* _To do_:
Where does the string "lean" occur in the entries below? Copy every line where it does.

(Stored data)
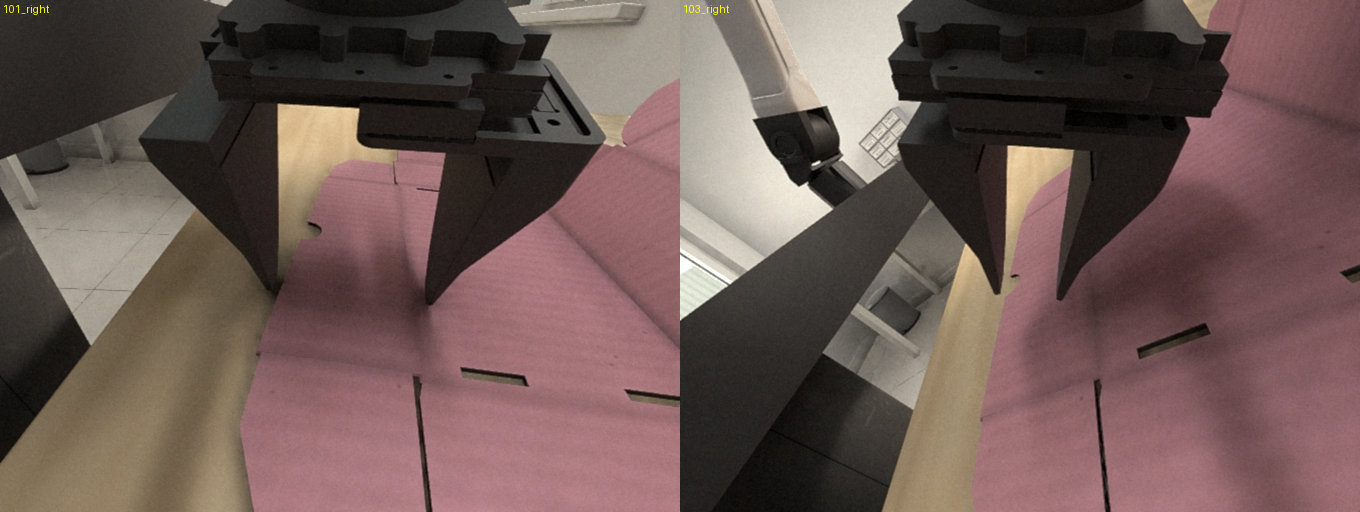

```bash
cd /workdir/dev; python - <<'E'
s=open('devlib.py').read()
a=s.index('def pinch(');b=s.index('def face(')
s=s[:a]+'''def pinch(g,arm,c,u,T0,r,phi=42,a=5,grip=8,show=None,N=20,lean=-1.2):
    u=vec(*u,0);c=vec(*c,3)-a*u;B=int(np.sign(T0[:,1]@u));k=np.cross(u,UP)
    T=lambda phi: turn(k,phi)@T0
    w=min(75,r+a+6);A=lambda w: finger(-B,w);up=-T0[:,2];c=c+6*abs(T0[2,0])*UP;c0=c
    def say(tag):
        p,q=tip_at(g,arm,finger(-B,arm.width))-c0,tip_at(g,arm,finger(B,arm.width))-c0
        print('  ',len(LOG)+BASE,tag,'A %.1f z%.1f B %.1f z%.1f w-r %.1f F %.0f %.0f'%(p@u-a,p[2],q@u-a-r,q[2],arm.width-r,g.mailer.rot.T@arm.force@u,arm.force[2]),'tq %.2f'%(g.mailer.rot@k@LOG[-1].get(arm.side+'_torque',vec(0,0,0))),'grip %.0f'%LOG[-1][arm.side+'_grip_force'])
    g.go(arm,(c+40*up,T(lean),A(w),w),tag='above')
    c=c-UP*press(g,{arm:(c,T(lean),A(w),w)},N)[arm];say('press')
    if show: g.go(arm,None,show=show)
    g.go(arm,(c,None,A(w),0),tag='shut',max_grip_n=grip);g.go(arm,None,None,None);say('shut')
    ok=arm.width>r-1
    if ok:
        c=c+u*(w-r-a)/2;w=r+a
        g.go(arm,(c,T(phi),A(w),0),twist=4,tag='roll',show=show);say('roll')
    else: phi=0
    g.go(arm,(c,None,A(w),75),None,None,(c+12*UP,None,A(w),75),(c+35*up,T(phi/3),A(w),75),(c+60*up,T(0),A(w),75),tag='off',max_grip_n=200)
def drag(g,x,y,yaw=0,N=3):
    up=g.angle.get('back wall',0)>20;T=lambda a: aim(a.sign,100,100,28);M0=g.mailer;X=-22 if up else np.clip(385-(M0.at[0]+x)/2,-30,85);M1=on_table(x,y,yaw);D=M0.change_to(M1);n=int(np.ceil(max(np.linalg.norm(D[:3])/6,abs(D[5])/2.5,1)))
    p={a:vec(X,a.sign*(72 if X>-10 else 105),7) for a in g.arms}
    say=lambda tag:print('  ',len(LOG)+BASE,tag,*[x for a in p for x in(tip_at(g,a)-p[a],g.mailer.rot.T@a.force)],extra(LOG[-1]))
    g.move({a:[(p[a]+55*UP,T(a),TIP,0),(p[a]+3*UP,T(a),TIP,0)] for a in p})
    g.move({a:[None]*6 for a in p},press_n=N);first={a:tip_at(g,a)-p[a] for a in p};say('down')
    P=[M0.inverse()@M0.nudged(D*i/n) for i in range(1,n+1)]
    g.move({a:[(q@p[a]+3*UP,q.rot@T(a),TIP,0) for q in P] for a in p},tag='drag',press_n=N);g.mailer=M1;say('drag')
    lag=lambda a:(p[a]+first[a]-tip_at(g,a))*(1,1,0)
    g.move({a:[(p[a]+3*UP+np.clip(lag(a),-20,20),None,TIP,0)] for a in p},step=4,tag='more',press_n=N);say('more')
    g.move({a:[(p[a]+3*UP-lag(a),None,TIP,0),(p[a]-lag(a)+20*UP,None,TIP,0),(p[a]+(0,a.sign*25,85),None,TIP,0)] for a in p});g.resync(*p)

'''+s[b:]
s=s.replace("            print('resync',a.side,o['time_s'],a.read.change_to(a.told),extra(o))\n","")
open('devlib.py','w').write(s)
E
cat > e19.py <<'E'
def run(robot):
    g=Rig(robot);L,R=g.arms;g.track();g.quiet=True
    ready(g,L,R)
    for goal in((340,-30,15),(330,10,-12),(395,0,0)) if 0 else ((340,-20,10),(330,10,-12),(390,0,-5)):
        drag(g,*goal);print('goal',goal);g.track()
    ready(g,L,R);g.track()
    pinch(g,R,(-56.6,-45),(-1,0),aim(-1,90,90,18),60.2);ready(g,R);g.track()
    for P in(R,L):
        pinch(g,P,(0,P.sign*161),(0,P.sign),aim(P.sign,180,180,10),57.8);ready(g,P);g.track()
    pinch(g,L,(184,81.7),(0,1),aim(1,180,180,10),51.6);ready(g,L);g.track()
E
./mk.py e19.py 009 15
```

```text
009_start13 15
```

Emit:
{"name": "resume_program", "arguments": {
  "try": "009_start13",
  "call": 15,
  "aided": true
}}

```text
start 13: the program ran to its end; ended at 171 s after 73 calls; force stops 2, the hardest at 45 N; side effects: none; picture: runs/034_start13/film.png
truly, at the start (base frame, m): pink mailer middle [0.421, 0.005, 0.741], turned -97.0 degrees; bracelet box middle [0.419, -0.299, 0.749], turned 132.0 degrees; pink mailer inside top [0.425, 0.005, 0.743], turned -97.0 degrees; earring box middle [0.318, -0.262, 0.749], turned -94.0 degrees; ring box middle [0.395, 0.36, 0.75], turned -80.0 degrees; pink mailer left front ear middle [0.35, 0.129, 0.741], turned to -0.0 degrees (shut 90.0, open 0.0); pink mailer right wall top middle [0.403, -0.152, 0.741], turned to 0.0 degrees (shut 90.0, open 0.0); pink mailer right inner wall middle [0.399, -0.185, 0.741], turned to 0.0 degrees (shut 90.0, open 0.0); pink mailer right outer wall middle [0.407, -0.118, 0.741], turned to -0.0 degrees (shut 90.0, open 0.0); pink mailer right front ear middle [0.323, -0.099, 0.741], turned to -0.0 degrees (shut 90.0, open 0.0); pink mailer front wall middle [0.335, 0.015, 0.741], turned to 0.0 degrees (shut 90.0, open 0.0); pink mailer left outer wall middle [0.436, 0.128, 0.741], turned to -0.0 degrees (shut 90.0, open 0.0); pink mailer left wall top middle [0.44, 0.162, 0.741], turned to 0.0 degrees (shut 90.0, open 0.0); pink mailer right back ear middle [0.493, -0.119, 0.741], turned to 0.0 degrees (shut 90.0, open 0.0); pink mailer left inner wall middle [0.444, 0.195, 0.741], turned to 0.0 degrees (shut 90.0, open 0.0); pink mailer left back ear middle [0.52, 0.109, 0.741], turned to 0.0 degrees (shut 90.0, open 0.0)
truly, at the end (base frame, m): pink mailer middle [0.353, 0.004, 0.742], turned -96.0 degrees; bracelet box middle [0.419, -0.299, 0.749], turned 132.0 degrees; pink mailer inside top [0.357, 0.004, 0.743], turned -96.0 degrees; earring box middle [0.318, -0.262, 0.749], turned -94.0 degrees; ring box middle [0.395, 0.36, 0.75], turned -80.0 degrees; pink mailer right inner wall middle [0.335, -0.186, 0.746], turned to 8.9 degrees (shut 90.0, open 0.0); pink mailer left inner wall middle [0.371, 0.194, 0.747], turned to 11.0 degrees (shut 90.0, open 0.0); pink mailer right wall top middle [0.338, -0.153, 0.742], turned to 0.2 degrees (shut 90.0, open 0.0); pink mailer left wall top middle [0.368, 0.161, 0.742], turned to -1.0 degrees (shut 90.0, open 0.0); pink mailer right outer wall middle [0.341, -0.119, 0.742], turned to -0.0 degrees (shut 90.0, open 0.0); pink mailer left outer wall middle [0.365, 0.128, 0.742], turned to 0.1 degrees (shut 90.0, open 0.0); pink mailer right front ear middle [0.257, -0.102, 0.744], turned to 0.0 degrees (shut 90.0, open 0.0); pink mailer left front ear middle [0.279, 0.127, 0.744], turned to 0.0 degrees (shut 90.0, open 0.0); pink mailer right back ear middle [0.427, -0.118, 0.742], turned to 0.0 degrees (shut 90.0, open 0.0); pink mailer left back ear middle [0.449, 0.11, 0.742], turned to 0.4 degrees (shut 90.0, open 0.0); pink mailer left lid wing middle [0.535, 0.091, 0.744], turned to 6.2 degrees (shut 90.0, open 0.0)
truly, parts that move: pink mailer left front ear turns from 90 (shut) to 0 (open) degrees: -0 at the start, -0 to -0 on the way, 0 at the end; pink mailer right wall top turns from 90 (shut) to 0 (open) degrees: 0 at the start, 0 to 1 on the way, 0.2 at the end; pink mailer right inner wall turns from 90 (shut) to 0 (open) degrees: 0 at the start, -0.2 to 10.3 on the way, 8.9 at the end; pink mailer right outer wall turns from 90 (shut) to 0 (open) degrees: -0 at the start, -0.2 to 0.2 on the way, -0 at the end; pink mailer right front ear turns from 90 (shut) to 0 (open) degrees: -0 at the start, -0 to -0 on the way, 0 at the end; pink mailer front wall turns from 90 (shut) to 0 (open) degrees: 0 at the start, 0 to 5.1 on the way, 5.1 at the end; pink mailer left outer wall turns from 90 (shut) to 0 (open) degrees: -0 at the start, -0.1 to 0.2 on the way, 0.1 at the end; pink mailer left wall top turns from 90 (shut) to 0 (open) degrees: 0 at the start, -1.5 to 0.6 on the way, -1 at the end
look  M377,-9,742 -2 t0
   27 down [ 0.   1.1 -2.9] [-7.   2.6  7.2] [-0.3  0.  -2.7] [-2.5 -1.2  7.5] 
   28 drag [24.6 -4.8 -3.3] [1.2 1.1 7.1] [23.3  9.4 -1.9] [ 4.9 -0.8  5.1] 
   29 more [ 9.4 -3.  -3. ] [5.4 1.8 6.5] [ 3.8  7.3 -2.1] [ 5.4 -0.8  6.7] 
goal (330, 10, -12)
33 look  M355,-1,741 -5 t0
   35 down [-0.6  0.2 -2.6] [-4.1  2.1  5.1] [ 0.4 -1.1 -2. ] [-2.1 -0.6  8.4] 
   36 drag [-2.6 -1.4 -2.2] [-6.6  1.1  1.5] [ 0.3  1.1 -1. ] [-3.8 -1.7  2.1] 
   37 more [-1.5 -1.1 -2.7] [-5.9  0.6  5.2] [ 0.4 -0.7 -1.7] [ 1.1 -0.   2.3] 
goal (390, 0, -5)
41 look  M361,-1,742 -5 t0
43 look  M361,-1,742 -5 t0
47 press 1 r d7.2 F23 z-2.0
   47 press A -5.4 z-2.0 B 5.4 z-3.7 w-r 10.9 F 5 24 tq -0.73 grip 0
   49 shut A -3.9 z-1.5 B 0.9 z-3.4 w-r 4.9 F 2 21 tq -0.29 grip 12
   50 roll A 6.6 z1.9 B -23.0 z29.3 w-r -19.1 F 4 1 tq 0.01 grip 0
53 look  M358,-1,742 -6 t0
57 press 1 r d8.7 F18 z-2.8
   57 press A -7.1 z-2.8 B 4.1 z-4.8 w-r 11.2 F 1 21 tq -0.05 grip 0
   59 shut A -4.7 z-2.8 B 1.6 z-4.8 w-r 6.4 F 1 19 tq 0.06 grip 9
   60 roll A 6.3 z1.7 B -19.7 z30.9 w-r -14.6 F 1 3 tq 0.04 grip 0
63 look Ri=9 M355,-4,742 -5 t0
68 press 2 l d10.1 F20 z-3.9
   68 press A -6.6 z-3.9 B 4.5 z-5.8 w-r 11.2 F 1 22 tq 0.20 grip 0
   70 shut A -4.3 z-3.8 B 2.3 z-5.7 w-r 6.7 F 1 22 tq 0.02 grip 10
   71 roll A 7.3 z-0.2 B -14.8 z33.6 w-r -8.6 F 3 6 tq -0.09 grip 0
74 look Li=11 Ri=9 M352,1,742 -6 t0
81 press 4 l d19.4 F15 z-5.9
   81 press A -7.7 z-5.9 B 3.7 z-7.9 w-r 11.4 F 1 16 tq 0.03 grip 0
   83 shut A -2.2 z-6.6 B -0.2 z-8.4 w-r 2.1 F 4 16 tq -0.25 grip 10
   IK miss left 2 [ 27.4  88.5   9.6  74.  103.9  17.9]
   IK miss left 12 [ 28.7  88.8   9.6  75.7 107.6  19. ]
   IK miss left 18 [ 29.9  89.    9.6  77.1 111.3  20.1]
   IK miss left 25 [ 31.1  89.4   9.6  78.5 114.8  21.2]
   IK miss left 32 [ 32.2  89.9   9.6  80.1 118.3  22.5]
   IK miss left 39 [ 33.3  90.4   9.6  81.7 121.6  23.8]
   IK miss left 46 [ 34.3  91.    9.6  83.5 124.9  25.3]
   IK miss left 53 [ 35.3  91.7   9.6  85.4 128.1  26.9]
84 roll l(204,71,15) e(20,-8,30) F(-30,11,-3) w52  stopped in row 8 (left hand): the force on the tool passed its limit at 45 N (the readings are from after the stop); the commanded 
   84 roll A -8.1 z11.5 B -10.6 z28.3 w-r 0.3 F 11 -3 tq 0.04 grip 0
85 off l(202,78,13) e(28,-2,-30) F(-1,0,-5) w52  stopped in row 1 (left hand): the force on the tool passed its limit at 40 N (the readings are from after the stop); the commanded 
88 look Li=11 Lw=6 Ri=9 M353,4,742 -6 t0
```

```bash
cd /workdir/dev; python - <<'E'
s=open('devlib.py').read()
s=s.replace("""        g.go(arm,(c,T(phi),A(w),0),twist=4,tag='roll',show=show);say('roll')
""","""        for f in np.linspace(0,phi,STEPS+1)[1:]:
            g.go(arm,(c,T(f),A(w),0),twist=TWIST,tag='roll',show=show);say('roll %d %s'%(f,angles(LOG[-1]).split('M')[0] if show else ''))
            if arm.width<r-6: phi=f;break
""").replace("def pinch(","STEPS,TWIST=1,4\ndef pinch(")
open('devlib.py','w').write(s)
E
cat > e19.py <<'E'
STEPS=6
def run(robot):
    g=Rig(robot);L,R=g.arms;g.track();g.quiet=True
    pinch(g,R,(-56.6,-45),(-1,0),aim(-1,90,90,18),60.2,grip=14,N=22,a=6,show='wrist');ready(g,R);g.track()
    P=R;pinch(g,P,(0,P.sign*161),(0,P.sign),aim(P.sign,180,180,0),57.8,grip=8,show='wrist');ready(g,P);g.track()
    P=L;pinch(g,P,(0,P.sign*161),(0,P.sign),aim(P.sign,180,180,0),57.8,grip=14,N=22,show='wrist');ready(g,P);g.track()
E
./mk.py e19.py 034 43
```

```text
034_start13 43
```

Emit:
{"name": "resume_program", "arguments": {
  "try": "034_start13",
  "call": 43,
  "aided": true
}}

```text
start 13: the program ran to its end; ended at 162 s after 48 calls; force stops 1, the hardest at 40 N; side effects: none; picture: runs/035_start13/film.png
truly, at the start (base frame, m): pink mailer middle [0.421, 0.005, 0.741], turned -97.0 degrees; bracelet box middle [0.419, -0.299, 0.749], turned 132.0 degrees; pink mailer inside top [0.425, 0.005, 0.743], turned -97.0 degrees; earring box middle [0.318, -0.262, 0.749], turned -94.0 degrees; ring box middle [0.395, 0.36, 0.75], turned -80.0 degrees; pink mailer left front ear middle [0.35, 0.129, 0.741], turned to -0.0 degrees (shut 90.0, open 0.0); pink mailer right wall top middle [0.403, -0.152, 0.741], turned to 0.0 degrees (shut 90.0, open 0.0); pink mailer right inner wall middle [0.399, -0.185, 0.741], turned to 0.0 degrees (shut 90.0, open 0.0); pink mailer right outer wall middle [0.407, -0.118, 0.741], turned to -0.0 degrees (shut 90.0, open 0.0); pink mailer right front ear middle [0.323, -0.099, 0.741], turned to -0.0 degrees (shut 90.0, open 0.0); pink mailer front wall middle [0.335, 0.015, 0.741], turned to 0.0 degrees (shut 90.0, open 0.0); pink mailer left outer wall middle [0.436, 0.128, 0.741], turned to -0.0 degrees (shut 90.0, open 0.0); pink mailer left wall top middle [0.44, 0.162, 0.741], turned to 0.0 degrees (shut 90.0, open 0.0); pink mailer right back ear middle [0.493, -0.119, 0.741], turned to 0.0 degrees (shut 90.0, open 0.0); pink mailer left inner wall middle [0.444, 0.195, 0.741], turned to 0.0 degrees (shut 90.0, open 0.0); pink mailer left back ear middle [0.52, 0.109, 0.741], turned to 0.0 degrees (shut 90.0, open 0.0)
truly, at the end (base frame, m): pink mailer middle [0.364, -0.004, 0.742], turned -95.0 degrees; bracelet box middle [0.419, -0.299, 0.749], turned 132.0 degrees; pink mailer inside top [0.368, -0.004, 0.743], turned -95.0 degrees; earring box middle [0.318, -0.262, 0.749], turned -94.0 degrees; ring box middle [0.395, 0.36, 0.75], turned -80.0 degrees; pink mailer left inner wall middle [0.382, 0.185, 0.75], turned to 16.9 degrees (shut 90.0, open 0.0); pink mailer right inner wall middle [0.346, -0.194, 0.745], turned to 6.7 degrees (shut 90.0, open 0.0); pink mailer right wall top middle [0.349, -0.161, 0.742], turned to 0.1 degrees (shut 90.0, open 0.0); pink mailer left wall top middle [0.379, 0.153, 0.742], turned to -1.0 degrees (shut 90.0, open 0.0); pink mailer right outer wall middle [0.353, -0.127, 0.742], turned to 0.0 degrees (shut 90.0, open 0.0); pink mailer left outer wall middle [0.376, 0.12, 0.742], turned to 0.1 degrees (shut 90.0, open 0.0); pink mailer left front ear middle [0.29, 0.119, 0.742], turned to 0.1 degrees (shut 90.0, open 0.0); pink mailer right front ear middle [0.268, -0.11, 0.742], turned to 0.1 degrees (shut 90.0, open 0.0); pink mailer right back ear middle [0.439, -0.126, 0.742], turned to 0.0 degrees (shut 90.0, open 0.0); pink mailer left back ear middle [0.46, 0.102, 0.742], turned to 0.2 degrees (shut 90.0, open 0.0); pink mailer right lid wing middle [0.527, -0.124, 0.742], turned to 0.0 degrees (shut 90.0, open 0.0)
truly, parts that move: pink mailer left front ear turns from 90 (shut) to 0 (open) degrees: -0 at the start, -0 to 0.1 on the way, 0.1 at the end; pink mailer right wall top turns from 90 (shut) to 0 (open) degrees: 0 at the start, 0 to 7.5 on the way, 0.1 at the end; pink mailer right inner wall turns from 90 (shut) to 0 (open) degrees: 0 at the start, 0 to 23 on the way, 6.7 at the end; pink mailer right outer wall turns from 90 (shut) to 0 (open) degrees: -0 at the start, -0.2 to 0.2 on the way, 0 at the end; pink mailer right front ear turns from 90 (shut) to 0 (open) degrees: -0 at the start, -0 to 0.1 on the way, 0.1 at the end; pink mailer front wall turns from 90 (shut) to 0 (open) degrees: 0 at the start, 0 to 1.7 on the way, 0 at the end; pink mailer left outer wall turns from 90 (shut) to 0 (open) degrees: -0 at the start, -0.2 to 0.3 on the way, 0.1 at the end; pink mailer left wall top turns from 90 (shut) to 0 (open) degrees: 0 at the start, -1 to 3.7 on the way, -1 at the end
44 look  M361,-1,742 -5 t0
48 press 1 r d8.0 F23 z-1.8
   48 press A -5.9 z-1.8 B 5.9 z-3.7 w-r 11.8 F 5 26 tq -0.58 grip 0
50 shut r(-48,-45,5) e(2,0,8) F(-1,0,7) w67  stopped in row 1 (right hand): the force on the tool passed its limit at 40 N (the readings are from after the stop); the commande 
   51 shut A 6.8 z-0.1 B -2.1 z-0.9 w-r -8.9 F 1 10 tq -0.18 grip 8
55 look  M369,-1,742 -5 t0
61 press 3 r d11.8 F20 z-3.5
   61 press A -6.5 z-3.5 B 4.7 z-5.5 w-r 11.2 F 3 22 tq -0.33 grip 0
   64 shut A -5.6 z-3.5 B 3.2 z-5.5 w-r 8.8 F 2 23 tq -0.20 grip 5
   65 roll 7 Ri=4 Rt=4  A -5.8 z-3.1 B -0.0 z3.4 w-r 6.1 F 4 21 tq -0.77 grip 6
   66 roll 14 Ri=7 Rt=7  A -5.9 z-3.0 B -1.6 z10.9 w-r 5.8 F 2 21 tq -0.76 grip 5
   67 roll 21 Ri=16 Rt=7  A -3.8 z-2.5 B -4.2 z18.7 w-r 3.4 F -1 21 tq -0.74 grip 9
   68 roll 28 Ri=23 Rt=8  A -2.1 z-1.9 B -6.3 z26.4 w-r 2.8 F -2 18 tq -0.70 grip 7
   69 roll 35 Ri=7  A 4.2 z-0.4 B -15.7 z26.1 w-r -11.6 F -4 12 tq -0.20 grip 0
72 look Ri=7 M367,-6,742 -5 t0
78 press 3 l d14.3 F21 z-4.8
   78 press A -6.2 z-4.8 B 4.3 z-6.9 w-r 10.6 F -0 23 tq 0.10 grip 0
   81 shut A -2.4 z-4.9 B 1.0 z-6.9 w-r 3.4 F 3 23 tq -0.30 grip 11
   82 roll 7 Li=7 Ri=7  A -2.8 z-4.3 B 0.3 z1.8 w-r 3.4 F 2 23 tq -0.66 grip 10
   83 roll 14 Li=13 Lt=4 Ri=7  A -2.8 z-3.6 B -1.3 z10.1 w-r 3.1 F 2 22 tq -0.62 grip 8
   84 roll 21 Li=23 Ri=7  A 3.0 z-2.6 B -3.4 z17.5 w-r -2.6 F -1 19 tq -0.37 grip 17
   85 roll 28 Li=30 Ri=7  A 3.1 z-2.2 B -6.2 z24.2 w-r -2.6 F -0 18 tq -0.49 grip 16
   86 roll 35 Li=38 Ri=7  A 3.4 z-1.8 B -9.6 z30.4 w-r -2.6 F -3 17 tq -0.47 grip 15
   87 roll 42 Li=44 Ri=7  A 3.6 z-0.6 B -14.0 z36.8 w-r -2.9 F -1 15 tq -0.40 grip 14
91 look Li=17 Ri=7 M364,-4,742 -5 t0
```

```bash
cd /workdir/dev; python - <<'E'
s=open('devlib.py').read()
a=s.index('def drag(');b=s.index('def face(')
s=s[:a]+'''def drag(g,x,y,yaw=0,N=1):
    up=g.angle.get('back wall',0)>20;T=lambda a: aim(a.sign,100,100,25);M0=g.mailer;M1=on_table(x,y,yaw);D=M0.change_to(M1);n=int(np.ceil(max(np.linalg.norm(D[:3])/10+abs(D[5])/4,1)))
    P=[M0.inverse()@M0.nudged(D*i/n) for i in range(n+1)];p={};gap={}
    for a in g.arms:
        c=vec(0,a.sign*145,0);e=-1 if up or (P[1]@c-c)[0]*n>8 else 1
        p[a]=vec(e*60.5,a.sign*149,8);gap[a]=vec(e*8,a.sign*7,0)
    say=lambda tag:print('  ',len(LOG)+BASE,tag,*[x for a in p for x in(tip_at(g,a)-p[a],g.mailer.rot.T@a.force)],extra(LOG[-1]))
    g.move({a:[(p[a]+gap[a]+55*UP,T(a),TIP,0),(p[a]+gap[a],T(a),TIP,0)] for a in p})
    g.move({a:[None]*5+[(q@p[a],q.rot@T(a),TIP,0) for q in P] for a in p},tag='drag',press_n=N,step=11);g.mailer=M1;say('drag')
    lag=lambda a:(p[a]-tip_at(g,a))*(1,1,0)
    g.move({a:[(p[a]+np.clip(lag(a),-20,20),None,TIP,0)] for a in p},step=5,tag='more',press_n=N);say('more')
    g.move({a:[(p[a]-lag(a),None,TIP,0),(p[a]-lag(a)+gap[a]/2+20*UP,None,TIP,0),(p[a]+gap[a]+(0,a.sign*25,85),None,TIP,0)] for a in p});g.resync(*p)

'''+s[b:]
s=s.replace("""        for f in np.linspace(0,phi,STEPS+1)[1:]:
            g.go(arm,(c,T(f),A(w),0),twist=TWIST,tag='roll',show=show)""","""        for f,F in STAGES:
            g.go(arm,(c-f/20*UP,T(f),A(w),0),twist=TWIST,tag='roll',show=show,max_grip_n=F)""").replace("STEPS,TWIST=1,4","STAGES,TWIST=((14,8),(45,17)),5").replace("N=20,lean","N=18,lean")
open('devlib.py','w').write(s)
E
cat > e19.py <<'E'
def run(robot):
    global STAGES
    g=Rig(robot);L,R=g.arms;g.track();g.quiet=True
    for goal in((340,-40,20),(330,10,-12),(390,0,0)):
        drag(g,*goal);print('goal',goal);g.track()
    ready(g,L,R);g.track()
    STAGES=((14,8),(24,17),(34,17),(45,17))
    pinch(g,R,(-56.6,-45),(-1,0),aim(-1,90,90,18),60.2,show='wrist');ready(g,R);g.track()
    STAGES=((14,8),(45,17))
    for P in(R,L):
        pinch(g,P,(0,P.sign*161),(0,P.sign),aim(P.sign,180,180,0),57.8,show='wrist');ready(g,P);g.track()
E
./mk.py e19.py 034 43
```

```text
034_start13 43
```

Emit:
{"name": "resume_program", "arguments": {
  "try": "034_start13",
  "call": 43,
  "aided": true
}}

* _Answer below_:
s=s[:a]+'''def pinch(g,arm,c,u,T0,r,phi=42,a=5,grip=8,show=None,N=20,lean=-1.2):
    g.go(arm,(c+40*up,T(lean),A(w),w),tag='above')
    c=c-UP*press(g,{arm:(c,T(lean),A(w),w)},N)[arm];say('press')
            g.go(arm,(c-f/20*UP,T(f),A(w),0),twist=TWIST,tag='roll',show=show,max_grip_n=F)""").replace("STEPS,TWIST=1,4","STAGES,TWIST=((14,8),(45,17)),5").replace("N=20,lean","N=18,lean")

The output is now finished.